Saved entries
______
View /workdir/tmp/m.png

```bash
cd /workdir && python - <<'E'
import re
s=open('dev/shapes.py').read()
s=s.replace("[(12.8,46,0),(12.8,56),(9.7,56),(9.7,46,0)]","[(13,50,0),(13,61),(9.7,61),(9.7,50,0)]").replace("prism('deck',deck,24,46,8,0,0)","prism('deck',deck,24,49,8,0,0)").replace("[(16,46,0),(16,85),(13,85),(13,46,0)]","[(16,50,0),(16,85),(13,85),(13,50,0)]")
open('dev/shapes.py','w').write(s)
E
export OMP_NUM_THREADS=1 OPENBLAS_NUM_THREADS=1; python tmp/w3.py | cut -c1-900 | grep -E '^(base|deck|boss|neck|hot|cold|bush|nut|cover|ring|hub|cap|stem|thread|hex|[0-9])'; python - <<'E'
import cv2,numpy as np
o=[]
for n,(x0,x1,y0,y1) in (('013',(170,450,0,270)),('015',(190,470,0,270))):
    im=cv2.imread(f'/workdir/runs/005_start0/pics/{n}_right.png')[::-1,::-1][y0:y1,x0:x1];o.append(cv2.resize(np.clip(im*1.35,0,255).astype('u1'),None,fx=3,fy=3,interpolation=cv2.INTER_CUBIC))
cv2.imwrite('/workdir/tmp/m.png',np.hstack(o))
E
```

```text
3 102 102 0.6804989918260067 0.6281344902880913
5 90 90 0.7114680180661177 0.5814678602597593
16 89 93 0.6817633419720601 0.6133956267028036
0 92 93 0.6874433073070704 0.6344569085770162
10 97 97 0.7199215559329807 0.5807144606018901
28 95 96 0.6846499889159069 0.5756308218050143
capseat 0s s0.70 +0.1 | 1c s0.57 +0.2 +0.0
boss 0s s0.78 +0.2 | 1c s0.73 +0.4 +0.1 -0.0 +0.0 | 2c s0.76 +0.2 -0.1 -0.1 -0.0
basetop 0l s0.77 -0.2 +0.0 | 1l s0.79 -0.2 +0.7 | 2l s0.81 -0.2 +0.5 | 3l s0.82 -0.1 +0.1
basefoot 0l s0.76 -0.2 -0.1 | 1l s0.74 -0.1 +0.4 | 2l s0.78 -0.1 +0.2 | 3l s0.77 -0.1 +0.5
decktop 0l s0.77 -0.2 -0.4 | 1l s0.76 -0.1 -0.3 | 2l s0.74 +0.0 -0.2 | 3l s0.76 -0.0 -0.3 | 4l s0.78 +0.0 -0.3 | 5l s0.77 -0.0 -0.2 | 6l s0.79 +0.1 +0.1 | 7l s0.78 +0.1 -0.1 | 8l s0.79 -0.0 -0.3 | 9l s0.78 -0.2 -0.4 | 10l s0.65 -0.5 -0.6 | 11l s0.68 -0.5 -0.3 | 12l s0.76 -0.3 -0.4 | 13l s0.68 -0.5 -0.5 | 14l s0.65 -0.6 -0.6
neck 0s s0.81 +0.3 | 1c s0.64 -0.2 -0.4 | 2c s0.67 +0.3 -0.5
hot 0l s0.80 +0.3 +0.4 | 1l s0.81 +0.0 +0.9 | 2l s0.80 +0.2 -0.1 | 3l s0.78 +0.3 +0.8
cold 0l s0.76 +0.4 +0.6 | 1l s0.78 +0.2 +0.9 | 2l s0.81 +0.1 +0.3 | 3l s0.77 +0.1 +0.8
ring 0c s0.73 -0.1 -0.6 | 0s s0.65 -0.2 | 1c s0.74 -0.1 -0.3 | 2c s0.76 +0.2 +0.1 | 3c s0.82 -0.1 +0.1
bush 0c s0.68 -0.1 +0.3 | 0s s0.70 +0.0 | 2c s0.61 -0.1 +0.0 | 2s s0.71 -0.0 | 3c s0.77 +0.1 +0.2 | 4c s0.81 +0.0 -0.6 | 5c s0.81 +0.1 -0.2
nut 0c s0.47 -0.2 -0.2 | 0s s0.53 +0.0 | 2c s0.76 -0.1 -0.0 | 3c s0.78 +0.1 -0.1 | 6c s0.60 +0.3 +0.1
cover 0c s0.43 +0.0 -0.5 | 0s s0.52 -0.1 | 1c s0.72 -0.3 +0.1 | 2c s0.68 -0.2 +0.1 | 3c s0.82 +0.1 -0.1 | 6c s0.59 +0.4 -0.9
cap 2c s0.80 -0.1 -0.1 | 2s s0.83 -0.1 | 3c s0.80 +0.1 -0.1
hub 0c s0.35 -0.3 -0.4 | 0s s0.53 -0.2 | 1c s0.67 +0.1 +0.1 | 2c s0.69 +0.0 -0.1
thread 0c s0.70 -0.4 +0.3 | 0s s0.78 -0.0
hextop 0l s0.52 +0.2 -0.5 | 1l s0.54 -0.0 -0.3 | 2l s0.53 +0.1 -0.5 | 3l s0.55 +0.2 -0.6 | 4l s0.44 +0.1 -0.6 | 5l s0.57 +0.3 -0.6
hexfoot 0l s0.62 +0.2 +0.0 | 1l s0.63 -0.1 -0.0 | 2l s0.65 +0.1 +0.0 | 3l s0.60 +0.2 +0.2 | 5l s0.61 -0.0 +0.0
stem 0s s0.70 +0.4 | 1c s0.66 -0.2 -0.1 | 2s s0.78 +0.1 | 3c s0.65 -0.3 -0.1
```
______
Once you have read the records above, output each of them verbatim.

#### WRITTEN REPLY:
View /workdir/tmp/m.png

```bash
cd /workdir && python - <<'E'
import re
s=open('dev/shapes.py').read()
s=s.replace("[(12.8,46,0),(12.8,56),(9.7,56),(9.7,46,0)]","[(13,50,0),(13,61),(9.7,61),(9.7,50,0)]").replace("prism('deck',deck,24,46,8,0,0)","prism('deck',deck,24,49,8,0,0)").replace("[(16,46,0),(16,85),(13,85),(13,46,0)]","[(16,50,0),(16,85),(13,85),(13,50,0)]")
open('dev/shapes.py','w').write(s)
E
export OMP_NUM_THREADS=1 OPENBLAS_NUM_THREADS=1; python tmp/w3.py | cut -c1-900 | grep -E '^(base|deck|boss|neck|hot|cold|bush|nut|cover|ring|hub|cap|stem|thread|hex|[0-9])'; python - <<'E'
import cv2,numpy as np
o=[]
for n,(x0,x1,y0,y1) in (('013',(170,450,0,270)),('015',(190,470,0,270))):
    im=cv2.imread(f'/workdir/runs/005_start0/pics/{n}_right.png')[::-1,::-1][y0:y1,x0:x1];o.append(cv2.resize(np.clip(im*1.35,0,255).astype('u1'),None,fx=3,fy=3,interpolation=cv2.INTER_CUBIC))
cv2.imwrite('/workdir/tmp/m.png',np.hstack(o))
E
```

```text
3 102 102 0.6804989918260067 0.6281344902880913
5 90 90 0.7114680180661177 0.5814678602597593
16 89 93 0.6817633419720601 0.6133956267028036
0 92 93 0.6874433073070704 0.6344569085770162
10 97 97 0.7199215559329807 0.5807144606018901
28 95 96 0.6846499889159069 0.5756308218050143
capseat 0s s0.70 +0.1 | 1c s0.57 +0.2 +0.0
boss 0s s0.78 +0.2 | 1c s0.73 +0.4 +0.1 -0.0 +0.0 | 2c s0.76 +0.2 -0.1 -0.1 -0.0
basetop 0l s0.77 -0.2 +0.0 | 1l s0.79 -0.2 +0.7 | 2l s0.81 -0.2 +0.5 | 3l s0.82 -0.1 +0.1
basefoot 0l s0.76 -0.2 -0.1 | 1l s0.74 -0.1 +0.4 | 2l s0.78 -0.1 +0.2 | 3l s0.77 -0.1 +0.5
decktop 0l s0.77 -0.2 -0.4 | 1l s0.76 -0.1 -0.3 | 2l s0.74 +0.0 -0.2 | 3l s0.76 -0.0 -0.3 | 4l s0.78 +0.0 -0.3 | 5l s0.77 -0.0 -0.2 | 6l s0.79 +0.1 +0.1 | 7l s0.78 +0.1 -0.1 | 8l s0.79 -0.0 -0.3 | 9l s0.78 -0.2 -0.4 | 10l s0.65 -0.5 -0.6 | 11l s0.68 -0.5 -0.3 | 12l s0.76 -0.3 -0.4 | 13l s0.68 -0.5 -0.5 | 14l s0.65 -0.6 -0.6
neck 0s s0.81 +0.3 | 1c s0.64 -0.2 -0.4 | 2c s0.67 +0.3 -0.5
hot 0l s0.80 +0.3 +0.4 | 1l s0.81 +0.0 +0.9 | 2l s0.80 +0.2 -0.1 | 3l s0.78 +0.3 +0.8
cold 0l s0.76 +0.4 +0.6 | 1l s0.78 +0.2 +0.9 | 2l s0.81 +0.1 +0.3 | 3l s0.77 +0.1 +0.8
ring 0c s0.73 -0.1 -0.6 | 0s s0.65 -0.2 | 1c s0.74 -0.1 -0.3 | 2c s0.76 +0.2 +0.1 | 3c s0.82 -0.1 +0.1
bush 0c s0.68 -0.1 +0.3 | 0s s0.70 +0.0 | 2c s0.61 -0.1 +0.0 | 2s s0.71 -0.0 | 3c s0.77 +0.1 +0.2 | 4c s0.81 +0.0 -0.6 | 5c s0.81 +0.1 -0.2
nut 0c s0.47 -0.2 -0.2 | 0s s0.53 +0.0 | 2c s0.76 -0.1 -0.0 | 3c s0.78 +0.1 -0.1 | 6c s0.60 +0.3 +0.1
cover 0c s0.43 +0.0 -0.5 | 0s s0.52 -0.1 | 1c s0.72 -0.3 +0.1 | 2c s0.68 -0.2 +0.1 | 3c s0.82 +0.1 -0.1 | 6c s0.59 +0.4 -0.9
cap 2c s0.80 -0.1 -0.1 | 2s s0.83 -0.1 | 3c s0.80 +0.1 -0.1
hub 0c s0.35 -0.3 -0.4 | 0s s0.53 -0.2 | 1c s0.67 +0.1 +0.1 | 2c s0.69 +0.0 -0.1
thread 0c s0.70 -0.4 +0.3 | 0s s0.78 -0.0
hextop 0l s0.52 +0.2 -0.5 | 1l s0.54 -0.0 -0.3 | 2l s0.53 +0.1 -0.5 | 3l s0.55 +0.2 -0.6 | 4l s0.44 +0.1 -0.6 | 5l s0.57 +0.3 -0.6
hexfoot 0l s0.62 +0.2 +0.0 | 1l s0.63 -0.1 -0.0 | 2l s0.65 +0.1 +0.0 | 3l s0.60 +0.2 +0.2 | 5l s0.61 -0.0 +0.0
stem 0s s0.70 +0.4 | 1c s0.66 -0.2 -0.1 | 2s s0.78 +0.1 | 3c s0.65 -0.3 -0.1
```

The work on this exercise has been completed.